Beirut: The commander of the Minnigh military airport in northern Syria, the scene of fierce fighting between government troops and rebel forces, has been killed, the Syrian Observatory for Human Rights said on Sunday.

“General Ali Mahmoud was killed on Saturday with two of his bodyguards inside the airport, where fighting is ongoing,” Observatory director Rami Abdul Rahman told AFP.

“The rebels have advanced, but they have not yet taken control” of the facility, he added.

Since the beginning of this year, rebel fighters have been trying to seize a string of northern airports, including Aleppo international airport, and the Jarrah, Kwiyres, Minnigh and Nayrab military fields.

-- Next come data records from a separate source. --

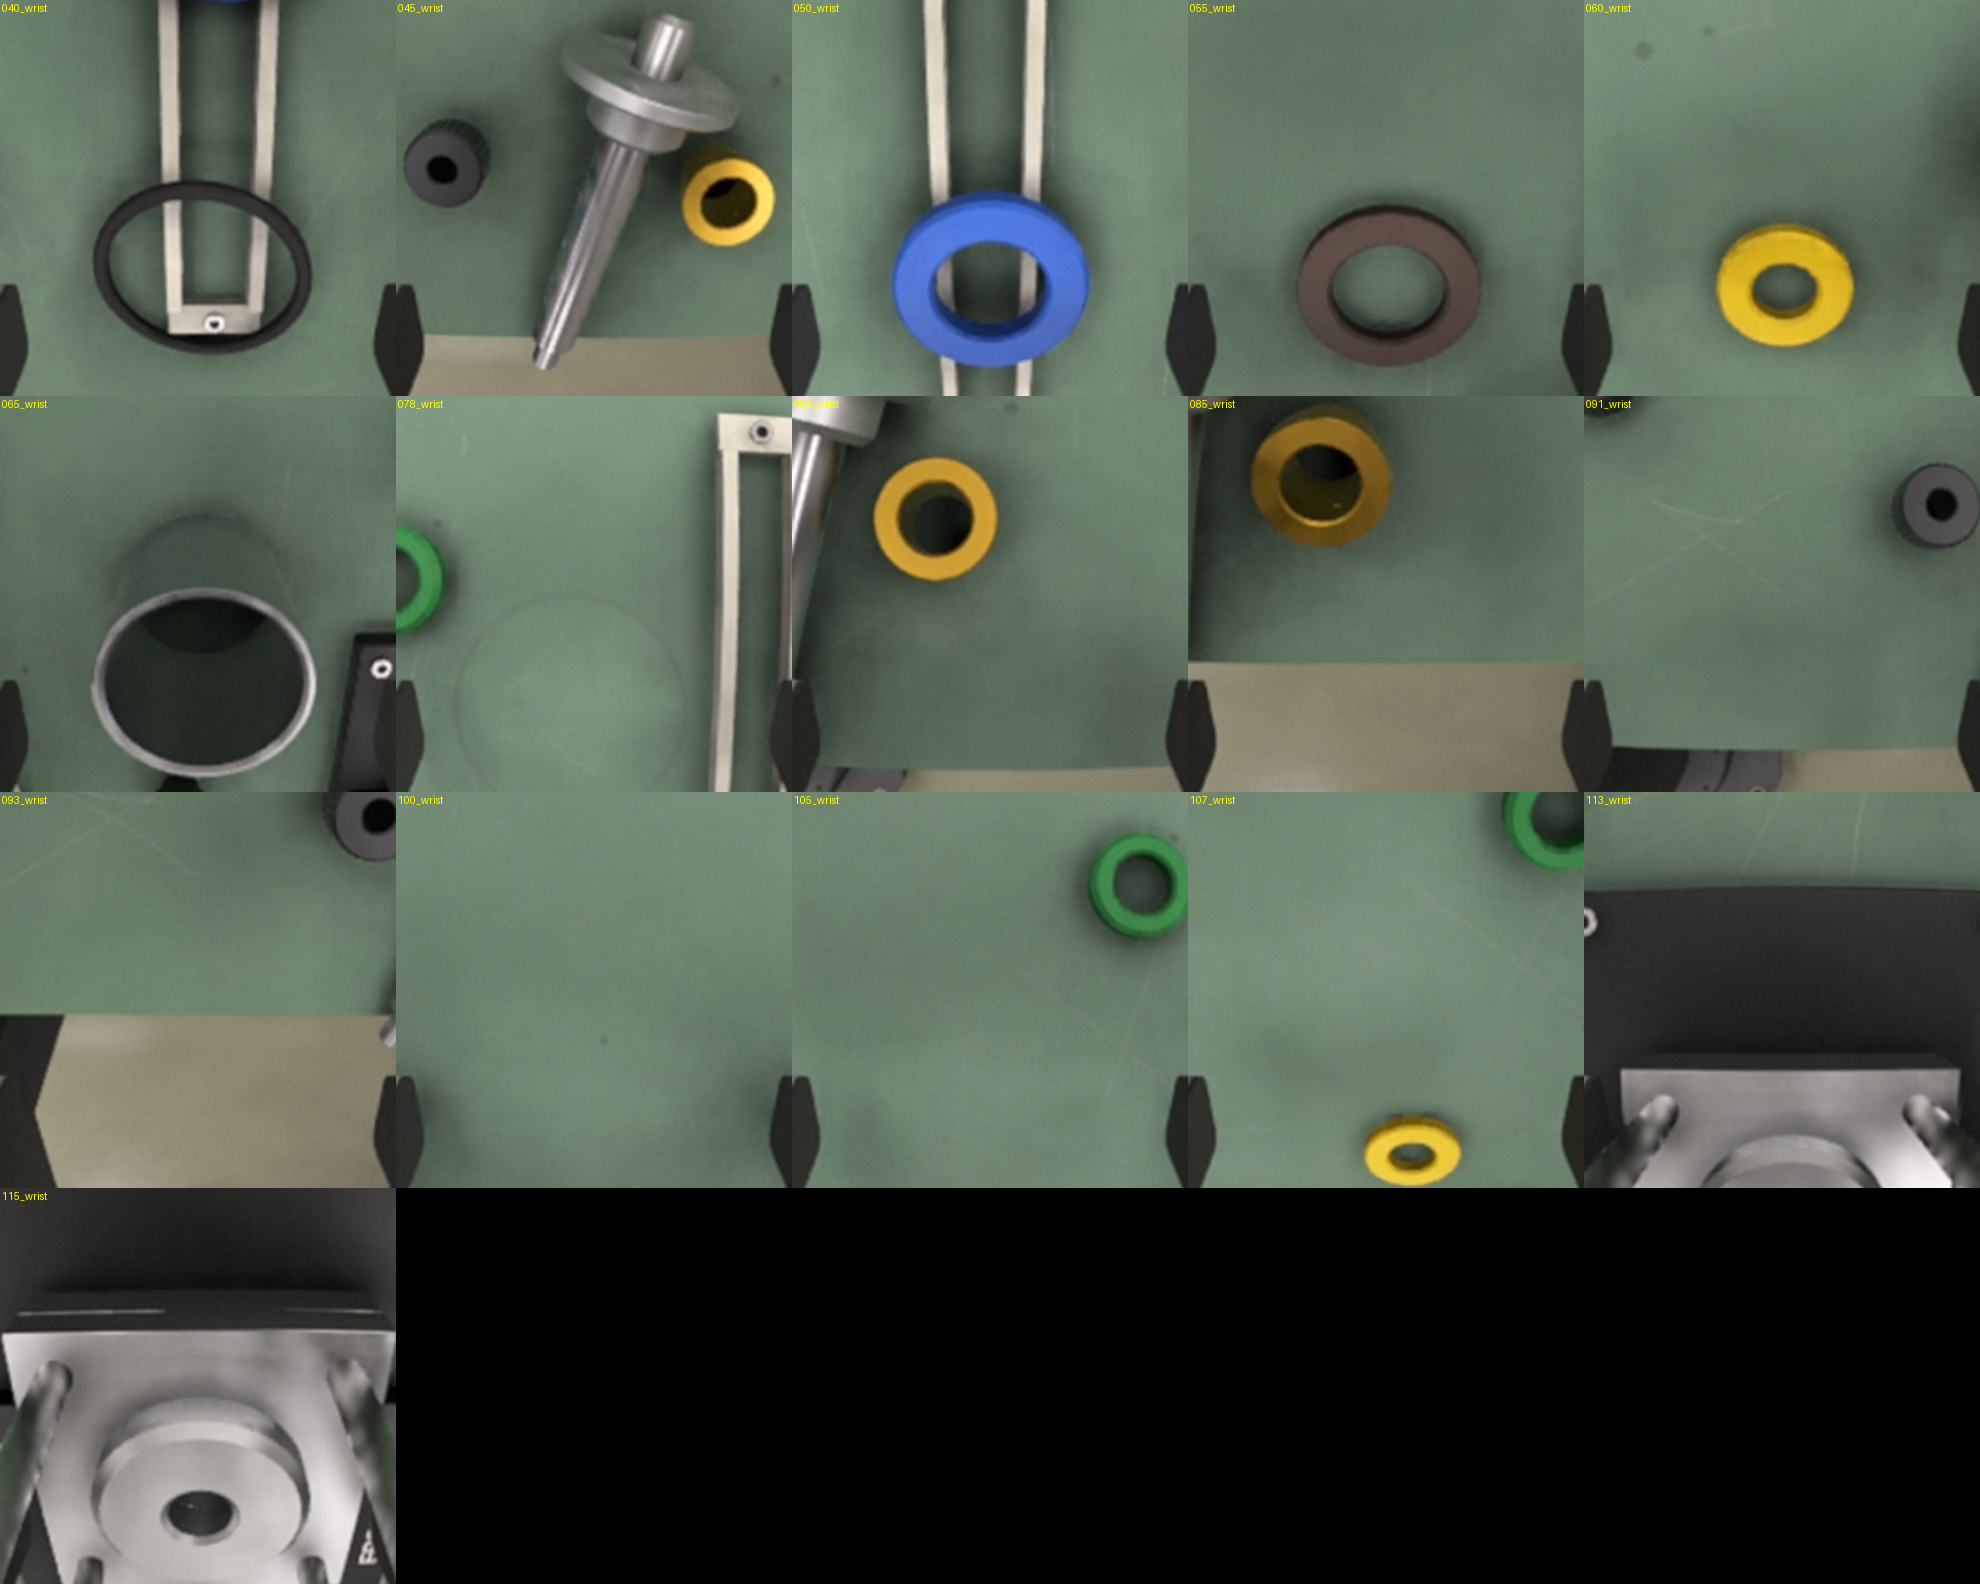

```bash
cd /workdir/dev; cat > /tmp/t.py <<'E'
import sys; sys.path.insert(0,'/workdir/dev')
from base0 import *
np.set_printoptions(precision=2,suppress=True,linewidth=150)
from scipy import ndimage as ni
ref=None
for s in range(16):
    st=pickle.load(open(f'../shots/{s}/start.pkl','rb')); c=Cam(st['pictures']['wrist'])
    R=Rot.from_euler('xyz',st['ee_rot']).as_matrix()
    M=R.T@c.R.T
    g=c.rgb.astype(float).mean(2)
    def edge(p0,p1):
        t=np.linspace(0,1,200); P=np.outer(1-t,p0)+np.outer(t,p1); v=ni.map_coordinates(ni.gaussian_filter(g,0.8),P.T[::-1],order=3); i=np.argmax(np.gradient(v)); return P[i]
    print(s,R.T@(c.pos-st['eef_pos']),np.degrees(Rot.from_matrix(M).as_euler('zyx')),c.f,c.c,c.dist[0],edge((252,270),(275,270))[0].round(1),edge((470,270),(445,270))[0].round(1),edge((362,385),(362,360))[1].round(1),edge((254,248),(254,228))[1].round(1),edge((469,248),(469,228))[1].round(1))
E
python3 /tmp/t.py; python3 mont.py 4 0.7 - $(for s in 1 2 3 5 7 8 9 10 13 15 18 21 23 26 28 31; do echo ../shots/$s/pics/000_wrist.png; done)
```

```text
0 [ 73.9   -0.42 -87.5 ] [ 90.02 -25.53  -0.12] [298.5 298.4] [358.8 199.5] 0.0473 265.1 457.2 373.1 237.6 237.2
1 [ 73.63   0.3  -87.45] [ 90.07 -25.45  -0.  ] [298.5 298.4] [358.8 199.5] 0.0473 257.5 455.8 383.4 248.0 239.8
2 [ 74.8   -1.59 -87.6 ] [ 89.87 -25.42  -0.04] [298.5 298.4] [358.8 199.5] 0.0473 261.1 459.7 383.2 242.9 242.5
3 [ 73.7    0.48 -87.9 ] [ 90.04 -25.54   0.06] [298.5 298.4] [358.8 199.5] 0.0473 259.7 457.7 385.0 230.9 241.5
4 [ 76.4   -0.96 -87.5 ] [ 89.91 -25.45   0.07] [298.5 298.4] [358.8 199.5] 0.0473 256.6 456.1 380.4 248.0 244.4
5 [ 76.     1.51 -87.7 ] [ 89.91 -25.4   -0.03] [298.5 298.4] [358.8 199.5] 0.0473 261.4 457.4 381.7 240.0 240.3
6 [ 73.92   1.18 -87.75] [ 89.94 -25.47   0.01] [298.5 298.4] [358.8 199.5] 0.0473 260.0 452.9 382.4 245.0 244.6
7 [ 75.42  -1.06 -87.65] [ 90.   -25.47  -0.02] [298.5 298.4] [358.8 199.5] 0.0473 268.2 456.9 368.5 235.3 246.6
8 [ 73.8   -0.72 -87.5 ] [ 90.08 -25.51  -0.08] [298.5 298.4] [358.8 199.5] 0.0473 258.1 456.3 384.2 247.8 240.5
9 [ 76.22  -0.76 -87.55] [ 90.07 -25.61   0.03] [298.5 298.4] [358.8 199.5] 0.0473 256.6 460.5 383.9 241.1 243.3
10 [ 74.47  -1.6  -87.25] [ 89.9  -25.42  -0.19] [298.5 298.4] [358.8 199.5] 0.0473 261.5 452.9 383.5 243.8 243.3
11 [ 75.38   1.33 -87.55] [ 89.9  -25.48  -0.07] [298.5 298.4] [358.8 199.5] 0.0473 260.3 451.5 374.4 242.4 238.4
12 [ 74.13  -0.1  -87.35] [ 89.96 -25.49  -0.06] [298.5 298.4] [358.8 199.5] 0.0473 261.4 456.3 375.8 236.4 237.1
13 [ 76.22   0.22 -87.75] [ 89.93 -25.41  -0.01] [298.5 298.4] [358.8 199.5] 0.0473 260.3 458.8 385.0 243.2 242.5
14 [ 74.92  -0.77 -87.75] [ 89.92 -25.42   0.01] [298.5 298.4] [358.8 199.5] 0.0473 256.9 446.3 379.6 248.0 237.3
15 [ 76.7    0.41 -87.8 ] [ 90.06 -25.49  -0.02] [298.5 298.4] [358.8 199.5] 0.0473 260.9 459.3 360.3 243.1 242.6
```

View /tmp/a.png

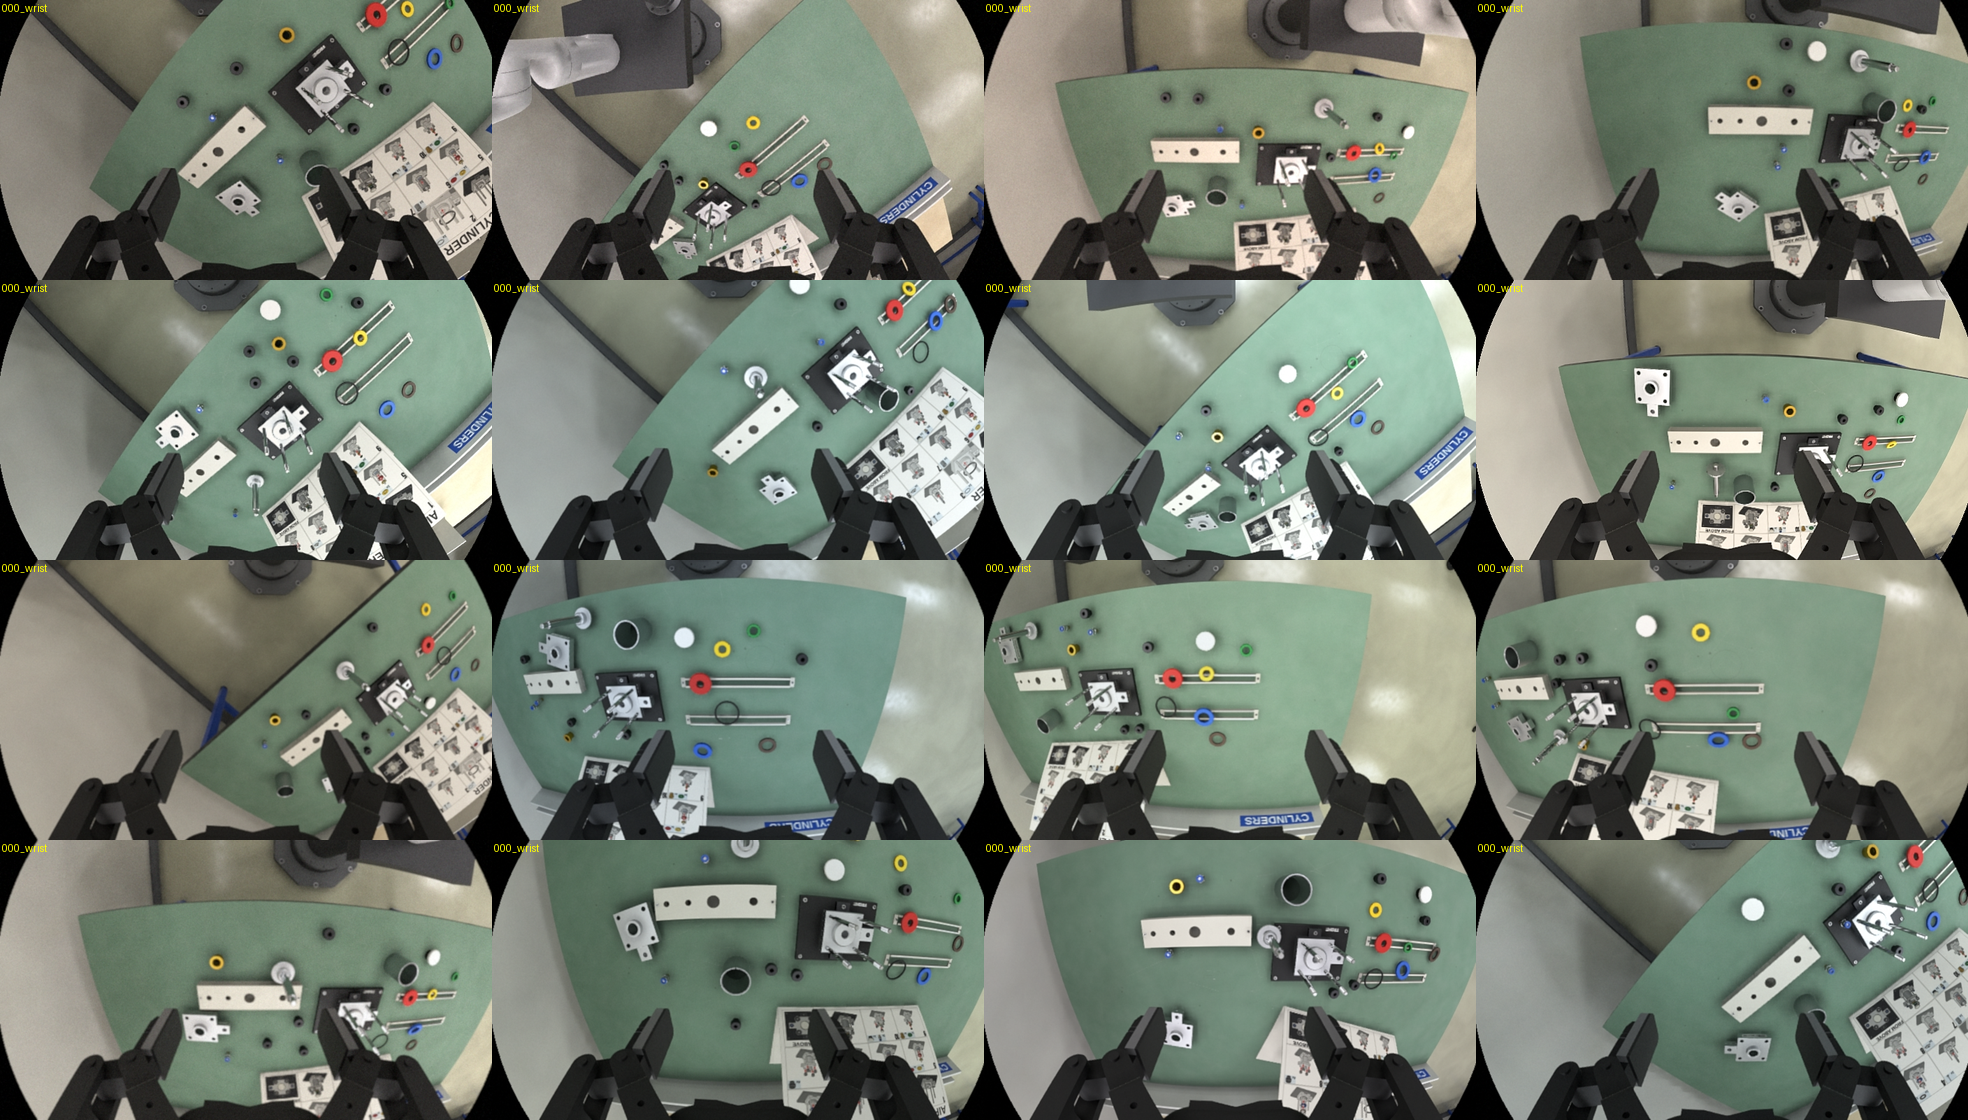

They took Jarrah military airport on February 12.

Elsewhere, the Observatory reported regime air raids on the Jobar neighbourhood of Damascus and against the rebel-held town of Raqa.

There were also sporadic air raids against the orchards south of Banias, where the bodies of 62 people were found on Saturday after an assault by government forces.

The opposition has said a growing number of reported killings raises the spectre of a campaign of “ethnic cleansing” in Syria.

Violence throughout the country on Saturday left at least 148 people dead, including 40 civilians, 74 rebels and 34 soldiers, the Observatory said.